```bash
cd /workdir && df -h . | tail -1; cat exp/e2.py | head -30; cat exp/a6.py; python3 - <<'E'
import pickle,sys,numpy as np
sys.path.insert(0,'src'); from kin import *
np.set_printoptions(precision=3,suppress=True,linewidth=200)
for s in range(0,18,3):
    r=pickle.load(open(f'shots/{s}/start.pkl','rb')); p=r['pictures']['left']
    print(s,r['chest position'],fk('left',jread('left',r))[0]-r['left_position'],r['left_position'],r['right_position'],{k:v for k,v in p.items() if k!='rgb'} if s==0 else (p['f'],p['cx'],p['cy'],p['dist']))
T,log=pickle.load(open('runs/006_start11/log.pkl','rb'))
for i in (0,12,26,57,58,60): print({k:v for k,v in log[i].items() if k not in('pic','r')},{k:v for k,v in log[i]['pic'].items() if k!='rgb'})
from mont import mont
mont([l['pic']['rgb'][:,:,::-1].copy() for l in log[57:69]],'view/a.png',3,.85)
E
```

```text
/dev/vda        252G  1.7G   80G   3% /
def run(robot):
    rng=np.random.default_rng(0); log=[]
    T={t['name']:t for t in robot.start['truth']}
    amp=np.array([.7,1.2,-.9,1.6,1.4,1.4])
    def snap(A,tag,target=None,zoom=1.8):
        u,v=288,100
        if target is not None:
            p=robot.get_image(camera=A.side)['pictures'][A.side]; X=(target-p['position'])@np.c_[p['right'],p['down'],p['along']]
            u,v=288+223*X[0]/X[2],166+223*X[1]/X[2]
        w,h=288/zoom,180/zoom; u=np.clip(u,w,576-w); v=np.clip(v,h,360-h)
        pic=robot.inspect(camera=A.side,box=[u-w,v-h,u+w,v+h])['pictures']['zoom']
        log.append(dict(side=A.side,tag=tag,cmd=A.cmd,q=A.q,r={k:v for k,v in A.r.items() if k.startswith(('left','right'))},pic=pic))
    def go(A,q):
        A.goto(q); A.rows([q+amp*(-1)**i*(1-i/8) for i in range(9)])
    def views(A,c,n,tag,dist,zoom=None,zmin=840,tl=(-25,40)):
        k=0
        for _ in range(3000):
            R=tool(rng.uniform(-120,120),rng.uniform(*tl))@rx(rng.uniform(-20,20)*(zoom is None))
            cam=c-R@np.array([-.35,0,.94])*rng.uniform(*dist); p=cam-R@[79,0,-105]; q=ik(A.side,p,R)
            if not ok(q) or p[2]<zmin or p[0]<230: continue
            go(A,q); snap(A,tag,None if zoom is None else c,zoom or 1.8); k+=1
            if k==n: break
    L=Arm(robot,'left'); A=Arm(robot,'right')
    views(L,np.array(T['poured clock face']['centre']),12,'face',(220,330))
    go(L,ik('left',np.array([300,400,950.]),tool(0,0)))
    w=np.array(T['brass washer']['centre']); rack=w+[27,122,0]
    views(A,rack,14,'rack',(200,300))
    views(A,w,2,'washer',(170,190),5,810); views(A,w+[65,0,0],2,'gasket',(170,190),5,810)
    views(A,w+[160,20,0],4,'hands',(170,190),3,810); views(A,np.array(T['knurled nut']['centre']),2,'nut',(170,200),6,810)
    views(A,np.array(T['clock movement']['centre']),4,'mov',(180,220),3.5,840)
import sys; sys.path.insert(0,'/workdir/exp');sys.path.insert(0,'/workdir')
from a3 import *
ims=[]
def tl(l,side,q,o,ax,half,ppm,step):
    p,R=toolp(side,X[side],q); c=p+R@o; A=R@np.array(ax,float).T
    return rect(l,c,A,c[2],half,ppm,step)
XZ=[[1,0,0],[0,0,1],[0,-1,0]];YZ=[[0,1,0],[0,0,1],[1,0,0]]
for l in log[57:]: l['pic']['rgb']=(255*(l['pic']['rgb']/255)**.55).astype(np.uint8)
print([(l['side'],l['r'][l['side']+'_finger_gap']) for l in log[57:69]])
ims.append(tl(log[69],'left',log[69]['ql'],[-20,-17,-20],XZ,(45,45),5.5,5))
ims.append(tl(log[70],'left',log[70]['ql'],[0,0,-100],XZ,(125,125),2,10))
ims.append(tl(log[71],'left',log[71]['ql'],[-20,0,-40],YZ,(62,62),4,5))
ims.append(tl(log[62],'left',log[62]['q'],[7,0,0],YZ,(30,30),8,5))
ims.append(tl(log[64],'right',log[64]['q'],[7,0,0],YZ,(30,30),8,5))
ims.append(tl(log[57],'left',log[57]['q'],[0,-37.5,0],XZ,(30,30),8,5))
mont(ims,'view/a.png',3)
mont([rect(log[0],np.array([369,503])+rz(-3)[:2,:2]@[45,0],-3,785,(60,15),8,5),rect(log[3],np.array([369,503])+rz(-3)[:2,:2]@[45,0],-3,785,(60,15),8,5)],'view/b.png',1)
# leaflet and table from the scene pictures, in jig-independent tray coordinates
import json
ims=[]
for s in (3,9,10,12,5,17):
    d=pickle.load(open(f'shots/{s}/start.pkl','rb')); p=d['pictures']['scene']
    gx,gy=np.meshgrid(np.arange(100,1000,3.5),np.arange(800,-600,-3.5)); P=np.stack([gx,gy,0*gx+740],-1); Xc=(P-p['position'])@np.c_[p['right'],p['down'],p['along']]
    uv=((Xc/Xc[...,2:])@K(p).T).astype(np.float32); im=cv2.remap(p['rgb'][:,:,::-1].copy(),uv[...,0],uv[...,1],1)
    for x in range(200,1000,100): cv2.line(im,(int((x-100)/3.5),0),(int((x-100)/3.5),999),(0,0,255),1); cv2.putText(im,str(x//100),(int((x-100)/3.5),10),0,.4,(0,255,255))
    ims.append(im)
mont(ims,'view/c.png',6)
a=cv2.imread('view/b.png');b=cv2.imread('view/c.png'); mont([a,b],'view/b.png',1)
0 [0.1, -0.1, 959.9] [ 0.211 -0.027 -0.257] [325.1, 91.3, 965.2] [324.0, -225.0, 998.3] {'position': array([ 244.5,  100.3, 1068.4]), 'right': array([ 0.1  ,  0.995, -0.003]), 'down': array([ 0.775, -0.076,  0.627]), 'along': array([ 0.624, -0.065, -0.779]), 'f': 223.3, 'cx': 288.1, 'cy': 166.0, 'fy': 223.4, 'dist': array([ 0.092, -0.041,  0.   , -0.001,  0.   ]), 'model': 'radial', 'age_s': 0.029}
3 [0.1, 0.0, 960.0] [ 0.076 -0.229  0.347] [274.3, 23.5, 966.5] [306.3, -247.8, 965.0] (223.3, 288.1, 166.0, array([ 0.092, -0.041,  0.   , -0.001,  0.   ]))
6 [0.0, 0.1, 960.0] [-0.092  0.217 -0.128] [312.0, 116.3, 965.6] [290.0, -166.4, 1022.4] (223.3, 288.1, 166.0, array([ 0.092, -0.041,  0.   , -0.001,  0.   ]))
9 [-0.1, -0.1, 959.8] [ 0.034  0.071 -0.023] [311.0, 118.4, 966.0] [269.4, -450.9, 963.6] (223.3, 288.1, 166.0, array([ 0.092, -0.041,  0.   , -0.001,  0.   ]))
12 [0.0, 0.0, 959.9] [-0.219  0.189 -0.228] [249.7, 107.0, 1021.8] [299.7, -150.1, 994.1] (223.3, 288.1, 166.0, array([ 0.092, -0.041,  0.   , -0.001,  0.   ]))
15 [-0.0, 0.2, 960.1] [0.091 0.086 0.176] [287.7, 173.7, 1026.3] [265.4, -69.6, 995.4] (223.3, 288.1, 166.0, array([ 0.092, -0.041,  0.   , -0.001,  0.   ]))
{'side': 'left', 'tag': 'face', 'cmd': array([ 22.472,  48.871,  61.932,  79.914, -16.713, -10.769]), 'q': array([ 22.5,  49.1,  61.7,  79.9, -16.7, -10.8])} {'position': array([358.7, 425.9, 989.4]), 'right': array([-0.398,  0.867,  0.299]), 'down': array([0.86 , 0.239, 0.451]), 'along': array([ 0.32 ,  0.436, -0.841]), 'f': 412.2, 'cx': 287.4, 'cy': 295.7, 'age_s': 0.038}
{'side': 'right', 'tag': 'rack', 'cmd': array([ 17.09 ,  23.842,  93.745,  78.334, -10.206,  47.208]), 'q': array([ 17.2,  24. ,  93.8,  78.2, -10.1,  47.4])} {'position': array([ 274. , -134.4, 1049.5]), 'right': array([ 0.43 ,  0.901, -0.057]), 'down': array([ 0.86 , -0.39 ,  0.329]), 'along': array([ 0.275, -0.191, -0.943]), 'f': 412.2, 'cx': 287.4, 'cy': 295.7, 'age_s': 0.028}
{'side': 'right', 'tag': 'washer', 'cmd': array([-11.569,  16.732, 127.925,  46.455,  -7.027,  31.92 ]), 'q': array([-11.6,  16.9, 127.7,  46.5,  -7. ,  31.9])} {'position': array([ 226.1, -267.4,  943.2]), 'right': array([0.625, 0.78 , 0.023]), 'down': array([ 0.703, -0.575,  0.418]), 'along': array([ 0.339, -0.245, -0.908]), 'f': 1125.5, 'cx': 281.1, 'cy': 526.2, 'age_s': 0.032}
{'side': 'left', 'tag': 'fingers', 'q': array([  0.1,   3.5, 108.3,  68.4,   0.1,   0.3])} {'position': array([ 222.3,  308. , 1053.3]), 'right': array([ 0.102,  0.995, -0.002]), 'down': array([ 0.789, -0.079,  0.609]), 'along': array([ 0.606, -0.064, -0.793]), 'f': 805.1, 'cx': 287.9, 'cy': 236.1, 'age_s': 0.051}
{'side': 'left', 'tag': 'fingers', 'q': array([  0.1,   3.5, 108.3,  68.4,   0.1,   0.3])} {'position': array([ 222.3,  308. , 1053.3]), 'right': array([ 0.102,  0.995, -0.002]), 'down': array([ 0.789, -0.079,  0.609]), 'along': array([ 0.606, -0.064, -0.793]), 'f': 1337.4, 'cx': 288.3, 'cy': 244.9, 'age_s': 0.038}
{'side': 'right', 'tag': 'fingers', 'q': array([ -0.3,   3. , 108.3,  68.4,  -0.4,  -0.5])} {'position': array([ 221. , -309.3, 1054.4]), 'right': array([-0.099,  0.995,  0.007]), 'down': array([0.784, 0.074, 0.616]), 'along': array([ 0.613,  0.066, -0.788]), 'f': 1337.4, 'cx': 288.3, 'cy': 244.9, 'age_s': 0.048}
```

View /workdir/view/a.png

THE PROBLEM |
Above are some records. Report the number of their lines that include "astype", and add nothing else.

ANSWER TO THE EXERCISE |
2